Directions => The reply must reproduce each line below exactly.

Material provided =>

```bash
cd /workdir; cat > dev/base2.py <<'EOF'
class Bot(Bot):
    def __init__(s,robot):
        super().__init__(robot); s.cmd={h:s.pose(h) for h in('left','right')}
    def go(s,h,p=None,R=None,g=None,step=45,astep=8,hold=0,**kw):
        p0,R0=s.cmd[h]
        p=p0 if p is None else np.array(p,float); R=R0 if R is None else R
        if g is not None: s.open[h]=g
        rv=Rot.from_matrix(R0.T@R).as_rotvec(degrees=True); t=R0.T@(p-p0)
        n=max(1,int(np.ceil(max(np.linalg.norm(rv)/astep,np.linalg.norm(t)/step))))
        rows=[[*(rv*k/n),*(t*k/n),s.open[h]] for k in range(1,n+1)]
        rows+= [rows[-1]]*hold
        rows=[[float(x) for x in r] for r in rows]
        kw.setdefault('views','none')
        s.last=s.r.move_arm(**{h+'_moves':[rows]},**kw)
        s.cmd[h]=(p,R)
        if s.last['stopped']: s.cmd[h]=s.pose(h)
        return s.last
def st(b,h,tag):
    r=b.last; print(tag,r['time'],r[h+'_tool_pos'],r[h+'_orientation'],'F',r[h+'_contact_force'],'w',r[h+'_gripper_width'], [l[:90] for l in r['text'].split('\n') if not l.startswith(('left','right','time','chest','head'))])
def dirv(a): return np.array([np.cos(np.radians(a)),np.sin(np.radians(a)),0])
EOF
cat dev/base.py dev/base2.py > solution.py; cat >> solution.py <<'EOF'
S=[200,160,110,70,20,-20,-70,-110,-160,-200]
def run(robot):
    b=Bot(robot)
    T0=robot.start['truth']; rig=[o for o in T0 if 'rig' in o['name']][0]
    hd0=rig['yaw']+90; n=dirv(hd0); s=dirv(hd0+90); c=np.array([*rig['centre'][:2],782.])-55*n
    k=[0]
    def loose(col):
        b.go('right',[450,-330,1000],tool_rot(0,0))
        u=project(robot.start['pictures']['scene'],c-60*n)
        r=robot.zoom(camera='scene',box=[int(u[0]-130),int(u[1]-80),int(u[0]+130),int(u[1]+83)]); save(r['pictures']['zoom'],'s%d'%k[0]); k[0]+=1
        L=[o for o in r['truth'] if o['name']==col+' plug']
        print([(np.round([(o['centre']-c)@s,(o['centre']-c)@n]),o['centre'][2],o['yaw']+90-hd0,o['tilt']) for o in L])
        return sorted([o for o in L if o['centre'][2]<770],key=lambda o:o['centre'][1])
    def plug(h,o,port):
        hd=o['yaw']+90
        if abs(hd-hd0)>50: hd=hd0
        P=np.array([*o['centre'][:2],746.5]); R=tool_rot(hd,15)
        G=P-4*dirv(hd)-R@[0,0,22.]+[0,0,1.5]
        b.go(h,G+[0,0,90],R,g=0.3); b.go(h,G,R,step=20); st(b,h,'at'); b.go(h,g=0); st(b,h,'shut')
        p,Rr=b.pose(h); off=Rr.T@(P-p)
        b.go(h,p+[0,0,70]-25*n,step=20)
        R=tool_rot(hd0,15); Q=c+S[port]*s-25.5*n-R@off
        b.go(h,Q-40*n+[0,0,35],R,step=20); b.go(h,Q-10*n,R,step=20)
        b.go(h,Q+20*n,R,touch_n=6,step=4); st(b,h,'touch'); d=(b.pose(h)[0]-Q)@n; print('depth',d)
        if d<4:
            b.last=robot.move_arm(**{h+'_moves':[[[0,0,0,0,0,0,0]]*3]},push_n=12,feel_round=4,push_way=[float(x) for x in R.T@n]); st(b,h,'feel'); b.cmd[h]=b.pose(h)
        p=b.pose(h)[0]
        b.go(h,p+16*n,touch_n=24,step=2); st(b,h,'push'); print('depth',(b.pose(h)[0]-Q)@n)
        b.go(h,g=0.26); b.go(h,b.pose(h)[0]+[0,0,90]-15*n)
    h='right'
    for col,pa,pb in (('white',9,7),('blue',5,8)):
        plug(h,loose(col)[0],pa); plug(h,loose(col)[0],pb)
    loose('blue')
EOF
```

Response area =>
```bash
cd /workdir; cat > dev/base2.py <<'EOF'
class Bot(Bot):
    def __init__(s,robot):
        super().__init__(robot); s.cmd={h:s.pose(h) for h in('left','right')}
    def go(s,h,p=None,R=None,g=None,step=45,astep=8,hold=0,**kw):
        p0,R0=s.cmd[h]
        p=p0 if p is None else np.array(p,float); R=R0 if R is None else R
        if g is not None: s.open[h]=g
        rv=Rot.from_matrix(R0.T@R).as_rotvec(degrees=True); t=R0.T@(p-p0)
        n=max(1,int(np.ceil(max(np.linalg.norm(rv)/astep,np.linalg.norm(t)/step))))
        rows=[[*(rv*k/n),*(t*k/n),s.open[h]] for k in range(1,n+1)]
        rows+= [rows[-1]]*hold
        rows=[[float(x) for x in r] for r in rows]
        kw.setdefault('views','none')
        s.last=s.r.move_arm(**{h+'_moves':[rows]},**kw)
        s.cmd[h]=(p,R)
        if s.last['stopped']: s.cmd[h]=s.pose(h)
        return s.last
def st(b,h,tag):
    r=b.last; print(tag,r['time'],r[h+'_tool_pos'],r[h+'_orientation'],'F',r[h+'_contact_force'],'w',r[h+'_gripper_width'], [l[:90] for l in r['text'].split('\n') if not l.startswith(('left','right','time','chest','head'))])
def dirv(a): return np.array([np.cos(np.radians(a)),np.sin(np.radians(a)),0])
EOF
cat dev/base.py dev/base2.py > solution.py; cat >> solution.py <<'EOF'
S=[200,160,110,70,20,-20,-70,-110,-160,-200]
def run(robot):
    b=Bot(robot)
    T0=robot.start['truth']; rig=[o for o in T0 if 'rig' in o['name']][0]
    hd0=rig['yaw']+90; n=dirv(hd0); s=dirv(hd0+90); c=np.array([*rig['centre'][:2],782.])-55*n
    k=[0]
    def loose(col):
        b.go('right',[450,-330,1000],tool_rot(0,0))
        u=project(robot.start['pictures']['scene'],c-60*n)
        r=robot.zoom(camera='scene',box=[int(u[0]-130),int(u[1]-80),int(u[0]+130),int(u[1]+83)]); save(r['pictures']['zoom'],'s%d'%k[0]); k[0]+=1
        L=[o for o in r['truth'] if o['name']==col+' plug']
        print([(np.round([(o['centre']-c)@s,(o['centre']-c)@n]),o['centre'][2],o['yaw']+90-hd0,o['tilt']) for o in L])
        return sorted([o for o in L if o['centre'][2]<770],key=lambda o:o['centre'][1])
    def plug(h,o,port):
        hd=o['yaw']+90
        if abs(hd-hd0)>50: hd=hd0
        P=np.array([*o['centre'][:2],746.5]); R=tool_rot(hd,15)
        G=P-4*dirv(hd)-R@[0,0,22.]+[0,0,1.5]
        b.go(h,G+[0,0,90],R,g=0.3); b.go(h,G,R,step=20); st(b,h,'at'); b.go(h,g=0); st(b,h,'shut')
        p,Rr=b.pose(h); off=Rr.T@(P-p)
        b.go(h,p+[0,0,70]-25*n,step=20)
        R=tool_rot(hd0,15); Q=c+S[port]*s-25.5*n-R@off
        b.go(h,Q-40*n+[0,0,35],R,step=20); b.go(h,Q-10*n,R,step=20)
        b.go(h,Q+20*n,R,touch_n=6,step=4); st(b,h,'touch'); d=(b.pose(h)[0]-Q)@n; print('depth',d)
        if d<4:
            b.last=robot.move_arm(**{h+'_moves':[[[0,0,0,0,0,0,0]]*3]},push_n=12,feel_round=4,push_way=[float(x) for x in R.T@n]); st(b,h,'feel'); b.cmd[h]=b.pose(h)
        p=b.pose(h)[0]
        b.go(h,p+16*n,touch_n=24,step=2); st(b,h,'push'); print('depth',(b.pose(h)[0]-Q)@n)
        b.go(h,g=0.26); b.go(h,b.pose(h)[0]+[0,0,90]-15*n)
    h='right'
    for col,pa,pb in (('white',9,7),('blue',5,8)):
        plug(h,loose(col)[0],pa); plug(h,loose(col)[0],pb)
    loose('blue')
EOF
```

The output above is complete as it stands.